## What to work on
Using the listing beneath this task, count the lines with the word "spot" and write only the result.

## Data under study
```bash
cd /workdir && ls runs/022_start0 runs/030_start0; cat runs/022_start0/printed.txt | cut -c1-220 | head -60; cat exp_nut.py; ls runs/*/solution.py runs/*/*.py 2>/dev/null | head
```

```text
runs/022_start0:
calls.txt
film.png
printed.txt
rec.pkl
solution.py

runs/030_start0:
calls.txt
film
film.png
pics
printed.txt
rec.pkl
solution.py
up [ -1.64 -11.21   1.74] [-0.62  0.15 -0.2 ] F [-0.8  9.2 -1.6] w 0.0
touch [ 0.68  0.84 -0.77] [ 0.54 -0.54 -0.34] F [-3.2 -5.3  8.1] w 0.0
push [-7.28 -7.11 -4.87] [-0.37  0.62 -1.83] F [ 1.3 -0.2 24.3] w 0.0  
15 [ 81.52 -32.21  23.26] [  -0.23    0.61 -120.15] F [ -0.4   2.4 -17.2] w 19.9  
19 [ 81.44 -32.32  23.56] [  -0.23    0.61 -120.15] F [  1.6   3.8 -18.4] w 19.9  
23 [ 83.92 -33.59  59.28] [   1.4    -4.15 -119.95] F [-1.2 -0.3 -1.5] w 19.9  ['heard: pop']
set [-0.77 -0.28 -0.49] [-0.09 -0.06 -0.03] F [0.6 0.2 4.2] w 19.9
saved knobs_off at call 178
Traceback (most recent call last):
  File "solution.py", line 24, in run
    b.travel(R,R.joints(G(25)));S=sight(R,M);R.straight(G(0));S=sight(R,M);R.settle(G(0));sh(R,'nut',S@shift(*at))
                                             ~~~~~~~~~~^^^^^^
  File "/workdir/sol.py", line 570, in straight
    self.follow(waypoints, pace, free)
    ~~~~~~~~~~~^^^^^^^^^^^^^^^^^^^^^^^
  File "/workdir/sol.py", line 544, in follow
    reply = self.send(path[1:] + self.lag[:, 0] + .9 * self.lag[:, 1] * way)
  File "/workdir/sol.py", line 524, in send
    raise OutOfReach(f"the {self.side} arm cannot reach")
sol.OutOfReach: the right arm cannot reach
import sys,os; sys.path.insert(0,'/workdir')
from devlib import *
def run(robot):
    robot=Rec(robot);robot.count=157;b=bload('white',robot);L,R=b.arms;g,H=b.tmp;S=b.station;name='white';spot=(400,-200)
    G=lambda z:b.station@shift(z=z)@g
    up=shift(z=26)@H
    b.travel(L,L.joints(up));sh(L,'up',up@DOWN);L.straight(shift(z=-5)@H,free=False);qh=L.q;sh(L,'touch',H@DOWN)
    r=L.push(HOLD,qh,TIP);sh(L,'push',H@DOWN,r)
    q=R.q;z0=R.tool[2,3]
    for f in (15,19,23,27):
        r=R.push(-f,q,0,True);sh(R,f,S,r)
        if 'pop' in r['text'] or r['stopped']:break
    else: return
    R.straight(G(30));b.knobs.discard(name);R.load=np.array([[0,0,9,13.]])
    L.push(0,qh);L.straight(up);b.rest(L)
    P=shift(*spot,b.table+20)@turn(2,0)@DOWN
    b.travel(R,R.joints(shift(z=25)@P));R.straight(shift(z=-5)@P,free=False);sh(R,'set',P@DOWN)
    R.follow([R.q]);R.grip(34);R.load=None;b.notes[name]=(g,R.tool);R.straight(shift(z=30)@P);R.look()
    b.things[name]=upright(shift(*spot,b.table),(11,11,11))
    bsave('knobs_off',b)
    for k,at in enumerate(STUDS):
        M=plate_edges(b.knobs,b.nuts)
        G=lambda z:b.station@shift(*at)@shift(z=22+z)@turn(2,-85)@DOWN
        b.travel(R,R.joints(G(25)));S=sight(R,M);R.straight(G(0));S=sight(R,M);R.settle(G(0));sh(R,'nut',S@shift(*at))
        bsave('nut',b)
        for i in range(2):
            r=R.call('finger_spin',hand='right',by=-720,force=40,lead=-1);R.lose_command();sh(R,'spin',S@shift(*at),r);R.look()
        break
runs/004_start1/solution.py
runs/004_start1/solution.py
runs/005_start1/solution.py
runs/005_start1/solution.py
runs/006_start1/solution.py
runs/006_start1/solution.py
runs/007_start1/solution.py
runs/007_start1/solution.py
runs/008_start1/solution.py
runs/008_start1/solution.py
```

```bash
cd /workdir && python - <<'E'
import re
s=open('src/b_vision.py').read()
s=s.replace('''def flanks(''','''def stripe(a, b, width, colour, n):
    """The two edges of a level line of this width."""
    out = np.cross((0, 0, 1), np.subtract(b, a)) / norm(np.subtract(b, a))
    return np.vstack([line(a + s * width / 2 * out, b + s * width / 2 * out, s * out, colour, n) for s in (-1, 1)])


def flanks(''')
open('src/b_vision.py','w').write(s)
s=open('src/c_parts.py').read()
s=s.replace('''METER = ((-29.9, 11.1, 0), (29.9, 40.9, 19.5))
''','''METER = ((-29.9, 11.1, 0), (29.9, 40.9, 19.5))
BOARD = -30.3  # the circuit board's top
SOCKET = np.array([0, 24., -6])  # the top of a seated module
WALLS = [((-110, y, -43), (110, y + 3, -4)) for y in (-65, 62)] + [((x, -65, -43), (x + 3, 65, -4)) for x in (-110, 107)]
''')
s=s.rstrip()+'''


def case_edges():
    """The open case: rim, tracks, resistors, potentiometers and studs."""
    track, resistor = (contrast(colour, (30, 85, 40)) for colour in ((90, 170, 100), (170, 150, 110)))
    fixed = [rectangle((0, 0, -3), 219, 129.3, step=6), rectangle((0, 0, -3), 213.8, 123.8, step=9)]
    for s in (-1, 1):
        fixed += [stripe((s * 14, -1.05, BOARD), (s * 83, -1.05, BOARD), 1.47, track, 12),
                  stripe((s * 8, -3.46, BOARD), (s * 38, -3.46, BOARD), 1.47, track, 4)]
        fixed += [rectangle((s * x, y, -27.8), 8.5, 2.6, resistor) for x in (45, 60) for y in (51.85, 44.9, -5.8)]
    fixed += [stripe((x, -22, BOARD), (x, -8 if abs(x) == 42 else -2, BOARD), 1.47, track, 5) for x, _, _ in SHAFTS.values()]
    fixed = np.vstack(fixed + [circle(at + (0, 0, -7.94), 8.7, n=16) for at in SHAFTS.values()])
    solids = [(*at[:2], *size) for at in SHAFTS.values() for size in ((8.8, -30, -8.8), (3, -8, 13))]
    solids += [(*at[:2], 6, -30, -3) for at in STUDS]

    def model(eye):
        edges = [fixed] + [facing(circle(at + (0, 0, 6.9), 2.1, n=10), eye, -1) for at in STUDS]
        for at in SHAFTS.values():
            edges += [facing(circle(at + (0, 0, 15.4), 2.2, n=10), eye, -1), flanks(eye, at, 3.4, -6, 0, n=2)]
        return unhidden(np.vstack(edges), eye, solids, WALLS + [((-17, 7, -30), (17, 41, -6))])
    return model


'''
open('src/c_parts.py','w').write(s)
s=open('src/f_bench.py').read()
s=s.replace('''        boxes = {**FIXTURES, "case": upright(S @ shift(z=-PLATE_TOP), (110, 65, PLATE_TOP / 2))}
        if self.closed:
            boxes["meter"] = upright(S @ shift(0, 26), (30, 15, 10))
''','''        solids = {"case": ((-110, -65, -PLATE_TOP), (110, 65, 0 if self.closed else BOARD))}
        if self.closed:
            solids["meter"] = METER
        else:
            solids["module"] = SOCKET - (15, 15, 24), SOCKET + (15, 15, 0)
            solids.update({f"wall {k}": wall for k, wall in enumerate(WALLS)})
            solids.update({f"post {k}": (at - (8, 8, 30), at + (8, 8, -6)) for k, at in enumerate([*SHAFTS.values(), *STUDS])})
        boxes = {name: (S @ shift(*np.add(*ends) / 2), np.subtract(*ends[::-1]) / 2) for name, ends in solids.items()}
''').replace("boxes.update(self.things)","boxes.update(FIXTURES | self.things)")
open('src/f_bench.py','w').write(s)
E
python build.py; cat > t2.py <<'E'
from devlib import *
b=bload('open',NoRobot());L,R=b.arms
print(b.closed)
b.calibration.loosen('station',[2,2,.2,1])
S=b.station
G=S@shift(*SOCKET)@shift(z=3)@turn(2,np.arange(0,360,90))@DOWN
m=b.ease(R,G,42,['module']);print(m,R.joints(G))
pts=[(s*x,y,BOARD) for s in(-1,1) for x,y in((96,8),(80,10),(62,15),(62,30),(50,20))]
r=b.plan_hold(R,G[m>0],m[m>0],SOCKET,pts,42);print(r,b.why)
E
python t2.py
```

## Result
3